Rigueur : le parler faux

Publié le par blog-pl-seguillon

 

     Rien de nouveau sous les lambris  des palais ministériels et présidentiels ! Les dirigeants politiques continuent de refuser la vérité aux Français. A croire qu’ils  les considèrent toujours  comme un peuple mineur. Il y a presque trente ans, dans un petit ouvrage préfacé par Jacques Julliard , Michel Rocard exhortait ses collègues à « parler vrai ». Il n’a pas été écouté. Rien n’a changé. Et le nouveau président, qui n’a eu de cesse avant et après  son élection de proclamer la nécessité de la rupture, ainsi que son gouvernement, continue à tenir aux Français un discours qui a peu à voir avec la réalité.

    Prenons-en quelques exemples.

    L’an passé, Nicolas Sarkozy a minimisé la gravité de la situation financière du pays et annoncé des allègements fiscaux en faveur principalement de ceux qui avaient fait son élection.  Il eut été conforme à la vérité de dire aux Français que la situation des comptes publics et sociaux était déjà désastreuse et qu’il convenait non pas de baisser les impôts mais au minimum de maintenir les taux de prélèvement. Le président a annoncé qu’à l’inverse de ce qui s’était passé avec ses prédécesseurs, l’Etat allait se montrer plus économe et moins dépensier. La vérité est que les dépenses de l’Etat pour l’année 2007 ont battu un record historique. Toutes administrations confondues, la dépense publique a atteint l’an passé  pour la première fois  la barre symbolique des 1000 milliards d’euros. Les dépenses ont largement excédé les recettes d’où une augmentation non prévue du déficit public et un creusement abyssal de la dette.
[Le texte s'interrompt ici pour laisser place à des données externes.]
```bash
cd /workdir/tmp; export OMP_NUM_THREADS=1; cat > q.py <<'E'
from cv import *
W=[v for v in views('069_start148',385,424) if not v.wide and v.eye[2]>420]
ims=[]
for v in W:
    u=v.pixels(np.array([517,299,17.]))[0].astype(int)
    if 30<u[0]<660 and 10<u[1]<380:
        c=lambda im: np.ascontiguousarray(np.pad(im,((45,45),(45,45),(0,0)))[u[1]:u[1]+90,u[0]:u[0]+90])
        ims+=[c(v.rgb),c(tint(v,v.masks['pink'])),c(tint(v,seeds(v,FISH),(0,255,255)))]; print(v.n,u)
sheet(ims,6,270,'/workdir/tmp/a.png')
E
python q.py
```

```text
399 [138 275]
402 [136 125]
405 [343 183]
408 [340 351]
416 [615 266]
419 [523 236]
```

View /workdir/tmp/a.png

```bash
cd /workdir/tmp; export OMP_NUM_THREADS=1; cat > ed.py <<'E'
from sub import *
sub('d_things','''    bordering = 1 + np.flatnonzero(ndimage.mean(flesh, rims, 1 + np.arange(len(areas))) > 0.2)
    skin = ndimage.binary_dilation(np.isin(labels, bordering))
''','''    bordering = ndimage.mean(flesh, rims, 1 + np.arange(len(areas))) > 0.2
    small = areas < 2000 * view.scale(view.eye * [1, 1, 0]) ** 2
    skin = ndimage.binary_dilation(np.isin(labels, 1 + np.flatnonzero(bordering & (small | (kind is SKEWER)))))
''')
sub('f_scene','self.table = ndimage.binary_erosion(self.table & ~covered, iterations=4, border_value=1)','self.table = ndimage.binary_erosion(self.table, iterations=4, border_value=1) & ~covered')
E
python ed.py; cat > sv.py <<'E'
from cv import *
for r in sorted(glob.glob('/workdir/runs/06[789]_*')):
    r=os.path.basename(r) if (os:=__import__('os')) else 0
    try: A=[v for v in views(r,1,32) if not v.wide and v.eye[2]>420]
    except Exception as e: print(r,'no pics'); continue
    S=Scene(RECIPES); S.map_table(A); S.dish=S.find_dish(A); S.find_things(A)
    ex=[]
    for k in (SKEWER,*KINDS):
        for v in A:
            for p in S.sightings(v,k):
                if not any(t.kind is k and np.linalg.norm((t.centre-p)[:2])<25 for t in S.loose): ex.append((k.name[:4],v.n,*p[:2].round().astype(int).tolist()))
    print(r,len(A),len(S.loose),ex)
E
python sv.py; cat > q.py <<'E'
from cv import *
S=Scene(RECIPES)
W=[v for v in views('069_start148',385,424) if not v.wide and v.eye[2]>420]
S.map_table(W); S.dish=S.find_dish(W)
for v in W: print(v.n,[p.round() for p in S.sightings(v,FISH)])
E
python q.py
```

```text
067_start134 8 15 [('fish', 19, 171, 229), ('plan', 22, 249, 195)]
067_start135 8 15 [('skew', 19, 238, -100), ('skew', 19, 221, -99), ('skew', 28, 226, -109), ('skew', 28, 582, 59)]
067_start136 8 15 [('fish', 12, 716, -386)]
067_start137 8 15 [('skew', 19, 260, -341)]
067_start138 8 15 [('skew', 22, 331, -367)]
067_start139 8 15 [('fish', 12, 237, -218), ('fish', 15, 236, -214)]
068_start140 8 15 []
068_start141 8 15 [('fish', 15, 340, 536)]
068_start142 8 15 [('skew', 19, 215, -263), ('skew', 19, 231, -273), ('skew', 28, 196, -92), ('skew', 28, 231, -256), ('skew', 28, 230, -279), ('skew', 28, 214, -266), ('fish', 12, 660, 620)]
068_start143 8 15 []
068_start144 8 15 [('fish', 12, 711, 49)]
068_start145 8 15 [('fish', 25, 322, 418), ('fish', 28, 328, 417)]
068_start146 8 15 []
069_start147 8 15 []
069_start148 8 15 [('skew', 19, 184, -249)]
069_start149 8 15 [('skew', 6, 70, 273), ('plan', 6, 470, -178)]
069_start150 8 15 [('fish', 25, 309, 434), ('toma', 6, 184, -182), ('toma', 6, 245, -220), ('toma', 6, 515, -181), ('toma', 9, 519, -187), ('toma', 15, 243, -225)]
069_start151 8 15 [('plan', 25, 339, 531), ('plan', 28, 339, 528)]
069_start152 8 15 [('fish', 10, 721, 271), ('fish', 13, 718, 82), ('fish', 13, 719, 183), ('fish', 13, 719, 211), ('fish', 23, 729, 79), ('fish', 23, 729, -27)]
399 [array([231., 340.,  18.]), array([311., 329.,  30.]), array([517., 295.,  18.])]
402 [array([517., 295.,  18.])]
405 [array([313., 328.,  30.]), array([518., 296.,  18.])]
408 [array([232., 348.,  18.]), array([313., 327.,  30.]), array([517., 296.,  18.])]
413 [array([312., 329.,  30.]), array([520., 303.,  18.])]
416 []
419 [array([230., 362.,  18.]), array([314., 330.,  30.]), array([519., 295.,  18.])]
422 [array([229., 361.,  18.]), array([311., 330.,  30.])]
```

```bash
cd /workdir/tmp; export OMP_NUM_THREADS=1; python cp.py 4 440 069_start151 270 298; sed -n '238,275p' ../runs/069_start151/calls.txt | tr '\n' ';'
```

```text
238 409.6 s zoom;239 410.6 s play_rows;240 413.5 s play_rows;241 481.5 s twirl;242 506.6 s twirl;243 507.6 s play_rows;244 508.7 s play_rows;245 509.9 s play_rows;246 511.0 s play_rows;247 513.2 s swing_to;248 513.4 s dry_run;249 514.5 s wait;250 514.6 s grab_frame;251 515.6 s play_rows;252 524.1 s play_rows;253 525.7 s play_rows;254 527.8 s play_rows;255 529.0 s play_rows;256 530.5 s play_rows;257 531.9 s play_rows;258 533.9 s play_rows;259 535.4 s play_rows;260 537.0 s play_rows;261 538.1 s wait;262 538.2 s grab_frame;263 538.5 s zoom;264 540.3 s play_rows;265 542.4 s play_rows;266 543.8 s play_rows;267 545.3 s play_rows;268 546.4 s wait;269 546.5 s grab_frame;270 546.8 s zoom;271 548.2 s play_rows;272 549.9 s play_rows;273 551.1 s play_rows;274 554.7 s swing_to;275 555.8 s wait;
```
    Cette année, Nicolas Sarkozy et son Premier ministre jurent leurs grands dieux qu’il n’y aura pas de « plan de rigueur ». Tout juste concèdent-ils une « gestion sérieuse ». Serait-ce à dire que la gestion de l’Etat depuis dix mois était laxiste ? Peu importe il est vrai les mots à ceci près que l’Exécutif, une nouvelle fois, tarde à avouer la vérité aux Français. Et la vérité est que le gouvernement a volontairement surévalué la croissance de 2008 qui sera plus près de 1,5% du PIB que de la fourchette 2,25% - 2,5%  escomptée. La vérité est aussi que le gouvernement va devoir cette année définitivement annuler une partie des crédits gelés   au titre de la réserve de précaution  (7 milliards d’euros ) et renoncer partiellement ou totalement à un certain nombre de projets : la généralisation du "Revenu de solidarité active" (RSA), les mesures d’accompagnement de la loi pénitentiaire, les allègements fiscaux pour développer le logement... La vérité est encore que des coupes claires et donc douloureuses vont avoir lieu dont le non remplacement de quelques 35000 fonctionnaires partant en retraite.

     Or, alors que la situation économique se tend et que les comptes publics et sociaux sont tous dans le rouge, autrement dit et pour reprendre l’expression de Nicolas Sarkozy lui-même que "les caisses sont vides", ce dernier continue à faire croire aux Français que l’on va pouvoir supprimer la publicité dont bénéficie l’audiovisuel public et lui substituer un financement de l’Etat ( soit trouver plus d’un milliard d’euros chaque année !). Le même promet aux salariés de Gandrange que l’Etat apportera sa contribution à une éventuelle reconversion de l’aciérie Mittal ( soit quelques 50 millions d’euros ) alors même que le ministre du Budget en est à racler les fonds de tiroirs et que les instances européennes n'admettrait pas ce qui ne pourrait ressembler qu'à une distorsionn de concurrence.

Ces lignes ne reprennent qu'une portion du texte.